Found an academic journal article, "The Brothers Karamazov and the Poetics of Serial Publication" (http://sites.utoronto.ca/tsq/DS/07/087.shtml), with this:

"I would like to address certain issues involved in the publication and reception of The Brothers Karamazov, which appeared in sixteen installments in The Russian Herald over a period of almost two years, January 1879 to November 1880. This makes The Brothers Karamazov Dostoevsky's longest serialized novel (and thus his most demanding for his readers). Since, as he admitted, it was also the novel that he had least drafted as he began serialization, it was in many ways the most demanding for him, and his need for ongoing research into such topics as the investigative process as well as his personal problems forced him no less than eleven times to miss the month's installment of a 'book' (kniga) and several times to change his plans for the novel as it unfolded."

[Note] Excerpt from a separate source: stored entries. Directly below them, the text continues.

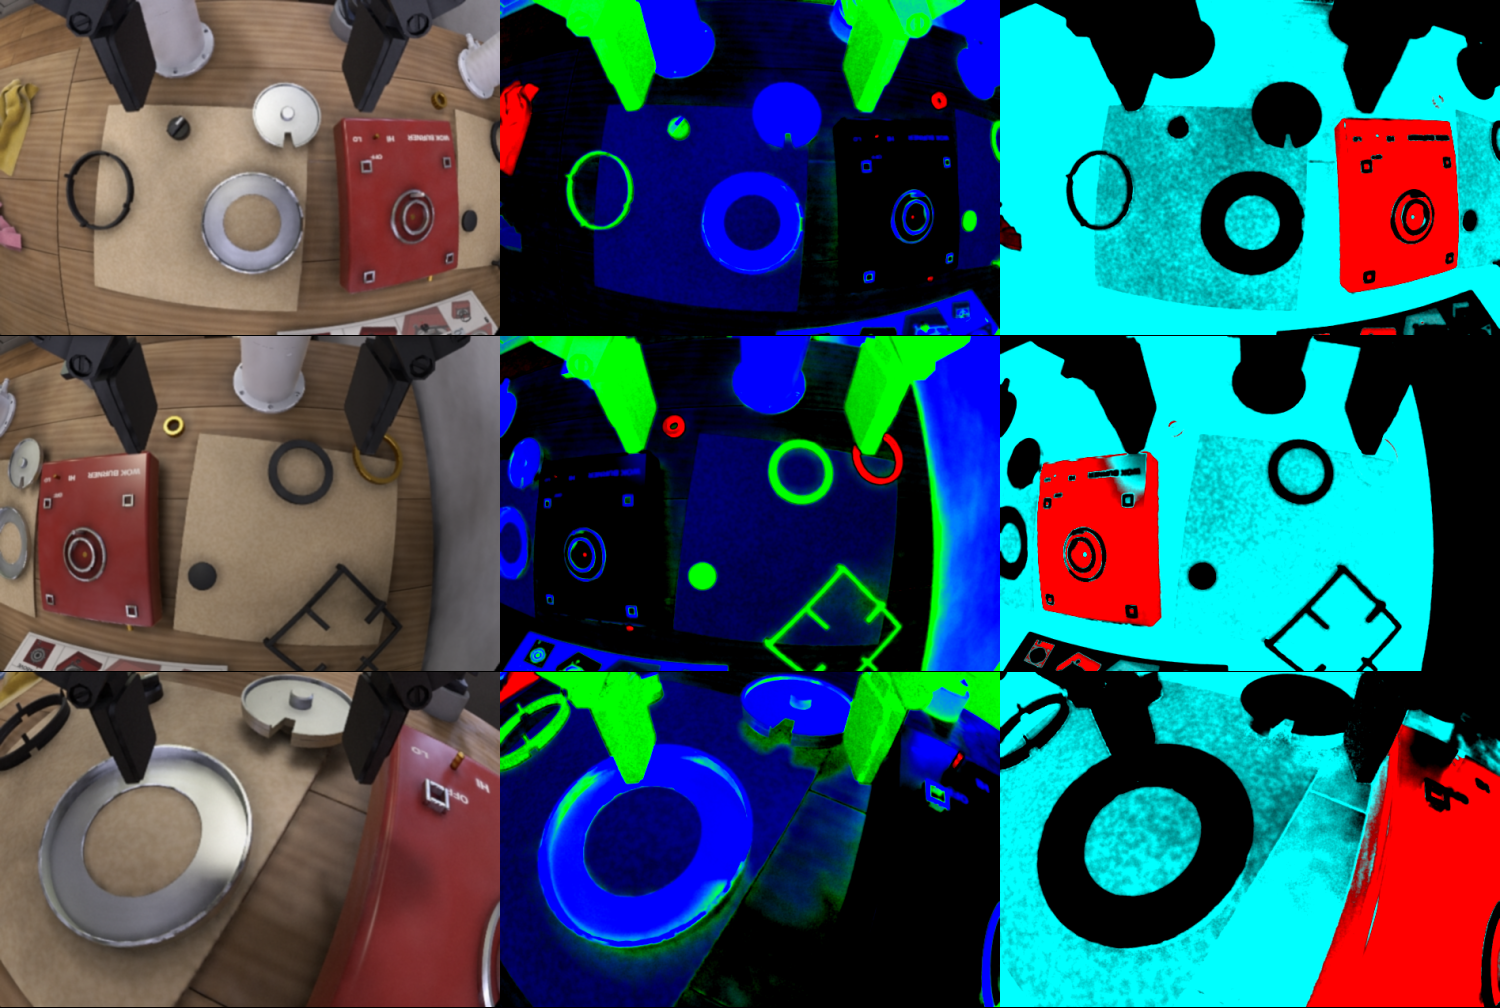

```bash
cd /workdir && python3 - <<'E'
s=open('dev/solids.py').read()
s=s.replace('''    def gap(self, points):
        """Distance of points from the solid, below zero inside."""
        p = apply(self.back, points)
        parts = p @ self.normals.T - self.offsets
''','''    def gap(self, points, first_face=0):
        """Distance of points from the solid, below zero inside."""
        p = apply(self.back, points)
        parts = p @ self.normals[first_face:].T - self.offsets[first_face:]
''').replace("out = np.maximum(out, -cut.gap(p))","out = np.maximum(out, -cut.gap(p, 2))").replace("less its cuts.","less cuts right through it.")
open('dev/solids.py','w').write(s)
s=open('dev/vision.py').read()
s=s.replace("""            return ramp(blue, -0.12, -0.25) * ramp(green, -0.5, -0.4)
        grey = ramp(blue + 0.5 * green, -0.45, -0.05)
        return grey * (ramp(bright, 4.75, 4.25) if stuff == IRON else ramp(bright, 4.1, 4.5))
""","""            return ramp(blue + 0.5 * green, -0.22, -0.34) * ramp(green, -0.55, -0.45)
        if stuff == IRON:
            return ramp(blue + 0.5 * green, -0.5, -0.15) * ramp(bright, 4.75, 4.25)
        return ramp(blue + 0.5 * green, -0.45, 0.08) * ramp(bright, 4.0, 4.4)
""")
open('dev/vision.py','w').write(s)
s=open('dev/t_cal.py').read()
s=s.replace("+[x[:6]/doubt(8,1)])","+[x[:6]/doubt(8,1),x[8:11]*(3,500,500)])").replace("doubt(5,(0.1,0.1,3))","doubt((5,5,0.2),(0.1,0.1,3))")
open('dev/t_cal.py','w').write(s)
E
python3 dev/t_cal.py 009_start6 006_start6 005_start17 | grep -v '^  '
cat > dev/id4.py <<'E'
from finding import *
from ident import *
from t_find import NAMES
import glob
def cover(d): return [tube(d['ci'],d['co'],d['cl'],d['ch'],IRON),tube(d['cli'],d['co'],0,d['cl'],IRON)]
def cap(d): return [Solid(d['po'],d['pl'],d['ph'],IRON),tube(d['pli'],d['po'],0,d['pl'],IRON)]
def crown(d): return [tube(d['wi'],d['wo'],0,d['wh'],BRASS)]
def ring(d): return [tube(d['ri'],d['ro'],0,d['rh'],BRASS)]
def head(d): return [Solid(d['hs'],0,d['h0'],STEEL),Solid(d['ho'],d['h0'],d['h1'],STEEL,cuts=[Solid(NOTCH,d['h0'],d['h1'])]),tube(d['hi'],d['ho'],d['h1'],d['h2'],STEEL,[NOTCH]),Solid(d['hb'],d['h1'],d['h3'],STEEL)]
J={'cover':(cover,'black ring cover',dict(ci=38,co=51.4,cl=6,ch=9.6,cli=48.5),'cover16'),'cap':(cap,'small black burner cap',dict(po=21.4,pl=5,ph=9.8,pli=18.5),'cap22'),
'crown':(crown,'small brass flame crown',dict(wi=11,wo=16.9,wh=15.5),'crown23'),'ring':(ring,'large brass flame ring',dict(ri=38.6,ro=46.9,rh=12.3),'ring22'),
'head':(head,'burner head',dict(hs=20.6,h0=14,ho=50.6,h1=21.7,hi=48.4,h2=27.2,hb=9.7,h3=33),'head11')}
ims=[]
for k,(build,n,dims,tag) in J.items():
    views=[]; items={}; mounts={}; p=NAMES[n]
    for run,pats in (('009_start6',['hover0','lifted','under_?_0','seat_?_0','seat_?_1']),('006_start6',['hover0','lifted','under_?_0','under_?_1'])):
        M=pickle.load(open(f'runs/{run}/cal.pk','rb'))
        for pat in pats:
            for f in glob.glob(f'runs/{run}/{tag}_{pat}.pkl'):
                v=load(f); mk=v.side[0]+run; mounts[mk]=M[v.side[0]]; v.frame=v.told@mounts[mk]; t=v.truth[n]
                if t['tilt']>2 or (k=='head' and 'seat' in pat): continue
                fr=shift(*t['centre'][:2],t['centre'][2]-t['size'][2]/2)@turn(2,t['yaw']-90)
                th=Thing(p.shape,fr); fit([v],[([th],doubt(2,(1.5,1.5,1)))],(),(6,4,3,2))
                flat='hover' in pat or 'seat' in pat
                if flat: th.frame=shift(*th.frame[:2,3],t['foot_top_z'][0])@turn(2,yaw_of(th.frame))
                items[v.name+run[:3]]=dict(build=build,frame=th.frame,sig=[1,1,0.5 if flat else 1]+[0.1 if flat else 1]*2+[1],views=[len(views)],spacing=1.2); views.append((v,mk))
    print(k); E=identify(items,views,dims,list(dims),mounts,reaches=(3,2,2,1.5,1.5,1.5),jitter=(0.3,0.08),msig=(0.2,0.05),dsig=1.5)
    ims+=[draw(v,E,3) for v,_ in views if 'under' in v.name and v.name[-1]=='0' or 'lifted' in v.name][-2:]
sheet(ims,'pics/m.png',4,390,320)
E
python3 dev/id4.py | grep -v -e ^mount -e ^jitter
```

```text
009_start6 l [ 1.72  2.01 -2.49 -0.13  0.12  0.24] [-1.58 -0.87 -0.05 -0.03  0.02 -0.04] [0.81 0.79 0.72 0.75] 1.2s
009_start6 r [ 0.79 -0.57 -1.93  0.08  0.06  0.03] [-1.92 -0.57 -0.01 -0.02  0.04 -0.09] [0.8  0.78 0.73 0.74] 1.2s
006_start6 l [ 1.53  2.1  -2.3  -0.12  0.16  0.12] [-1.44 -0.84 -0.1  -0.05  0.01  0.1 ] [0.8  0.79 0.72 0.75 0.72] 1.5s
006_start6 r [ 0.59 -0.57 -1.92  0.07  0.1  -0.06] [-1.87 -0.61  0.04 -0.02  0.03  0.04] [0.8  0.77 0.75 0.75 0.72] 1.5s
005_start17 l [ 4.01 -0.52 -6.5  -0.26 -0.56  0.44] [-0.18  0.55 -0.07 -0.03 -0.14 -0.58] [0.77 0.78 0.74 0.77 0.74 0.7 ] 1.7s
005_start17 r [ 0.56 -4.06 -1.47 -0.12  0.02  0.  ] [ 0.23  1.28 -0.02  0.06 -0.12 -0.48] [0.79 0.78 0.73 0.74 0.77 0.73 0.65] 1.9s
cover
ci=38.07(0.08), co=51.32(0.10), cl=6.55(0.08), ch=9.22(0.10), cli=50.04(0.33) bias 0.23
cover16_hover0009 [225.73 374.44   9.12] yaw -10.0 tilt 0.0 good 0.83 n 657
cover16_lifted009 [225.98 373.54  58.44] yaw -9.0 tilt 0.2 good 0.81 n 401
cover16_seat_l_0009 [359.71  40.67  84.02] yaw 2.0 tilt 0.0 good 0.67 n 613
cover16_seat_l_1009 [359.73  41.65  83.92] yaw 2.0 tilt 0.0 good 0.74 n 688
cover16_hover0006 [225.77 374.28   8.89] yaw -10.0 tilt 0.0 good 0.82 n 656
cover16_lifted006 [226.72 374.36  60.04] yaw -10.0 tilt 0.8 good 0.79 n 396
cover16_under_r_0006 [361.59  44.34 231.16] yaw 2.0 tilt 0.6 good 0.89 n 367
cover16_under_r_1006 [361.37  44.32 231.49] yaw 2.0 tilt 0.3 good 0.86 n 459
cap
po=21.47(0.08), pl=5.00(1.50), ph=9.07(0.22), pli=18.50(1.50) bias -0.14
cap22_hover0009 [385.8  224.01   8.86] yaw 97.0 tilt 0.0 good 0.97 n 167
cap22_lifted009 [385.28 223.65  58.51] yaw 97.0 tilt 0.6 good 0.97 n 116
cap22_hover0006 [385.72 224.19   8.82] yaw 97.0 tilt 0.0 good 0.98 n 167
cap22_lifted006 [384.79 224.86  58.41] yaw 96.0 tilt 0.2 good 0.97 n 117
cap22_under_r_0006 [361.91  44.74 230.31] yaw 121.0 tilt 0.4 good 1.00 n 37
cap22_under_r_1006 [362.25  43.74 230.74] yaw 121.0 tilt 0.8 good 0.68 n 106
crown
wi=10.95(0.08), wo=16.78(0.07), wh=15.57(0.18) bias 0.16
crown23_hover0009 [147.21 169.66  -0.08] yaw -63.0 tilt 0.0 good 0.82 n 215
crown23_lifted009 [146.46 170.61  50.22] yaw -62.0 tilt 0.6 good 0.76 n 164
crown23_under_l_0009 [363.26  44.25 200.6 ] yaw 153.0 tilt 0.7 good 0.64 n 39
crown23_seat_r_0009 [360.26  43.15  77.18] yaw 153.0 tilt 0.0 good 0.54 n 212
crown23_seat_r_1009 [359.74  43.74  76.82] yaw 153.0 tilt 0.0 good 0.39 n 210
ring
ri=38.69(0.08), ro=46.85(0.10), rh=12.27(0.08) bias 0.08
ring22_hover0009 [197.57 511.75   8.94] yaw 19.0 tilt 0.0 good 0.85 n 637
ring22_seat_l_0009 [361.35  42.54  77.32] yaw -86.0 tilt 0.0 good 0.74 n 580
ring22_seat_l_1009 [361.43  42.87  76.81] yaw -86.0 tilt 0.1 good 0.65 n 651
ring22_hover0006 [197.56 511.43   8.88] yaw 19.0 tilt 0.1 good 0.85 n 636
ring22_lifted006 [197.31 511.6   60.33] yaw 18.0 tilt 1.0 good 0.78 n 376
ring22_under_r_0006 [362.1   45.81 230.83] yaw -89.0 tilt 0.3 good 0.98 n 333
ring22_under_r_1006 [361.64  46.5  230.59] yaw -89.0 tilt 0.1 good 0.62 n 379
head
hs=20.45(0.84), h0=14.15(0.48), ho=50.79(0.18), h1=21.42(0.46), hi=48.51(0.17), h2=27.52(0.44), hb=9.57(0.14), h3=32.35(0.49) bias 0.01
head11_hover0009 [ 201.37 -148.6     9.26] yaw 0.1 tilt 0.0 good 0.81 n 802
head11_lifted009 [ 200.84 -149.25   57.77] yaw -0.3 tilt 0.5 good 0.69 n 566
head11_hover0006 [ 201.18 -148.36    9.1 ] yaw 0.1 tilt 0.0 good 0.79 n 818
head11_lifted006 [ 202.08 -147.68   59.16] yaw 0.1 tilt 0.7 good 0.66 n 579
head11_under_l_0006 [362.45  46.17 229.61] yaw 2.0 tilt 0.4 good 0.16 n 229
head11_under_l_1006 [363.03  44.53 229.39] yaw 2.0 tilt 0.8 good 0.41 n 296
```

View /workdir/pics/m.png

Sounds to me as if the whole thing got a bit out of hand.

I guess you've read at least some of the Wallander books, then? I haven't but my wife has, which led to us watching, and in three cases re-watching, the BBC series, called just Wallander. I thought it was quite good overall. The re-watching was because several years ago one season had been available but not the others. Now they all are, on Amazon Prime. Oh wait, it was probably BritBox.

Not so surprising that BK is a bit of a mess then, I guess. Eleven missed deadlines out of sixteen is pretty bad.

Speaking of Dostoevsky, the old Garnett translations are out of copyright and can be found at Project Gutenberg, at least the big ones. I certainly wouldn't want to read any of the books on a screen, but having an electronic copy is handy for looking up passages.

Hillerman is partially responsible for my visiting New Mexico a few years ago -- he, and Ed Abbey!

I've never read Abbey. I'd probably like him. I have seen a bit of the Southwest and would very much like to see more.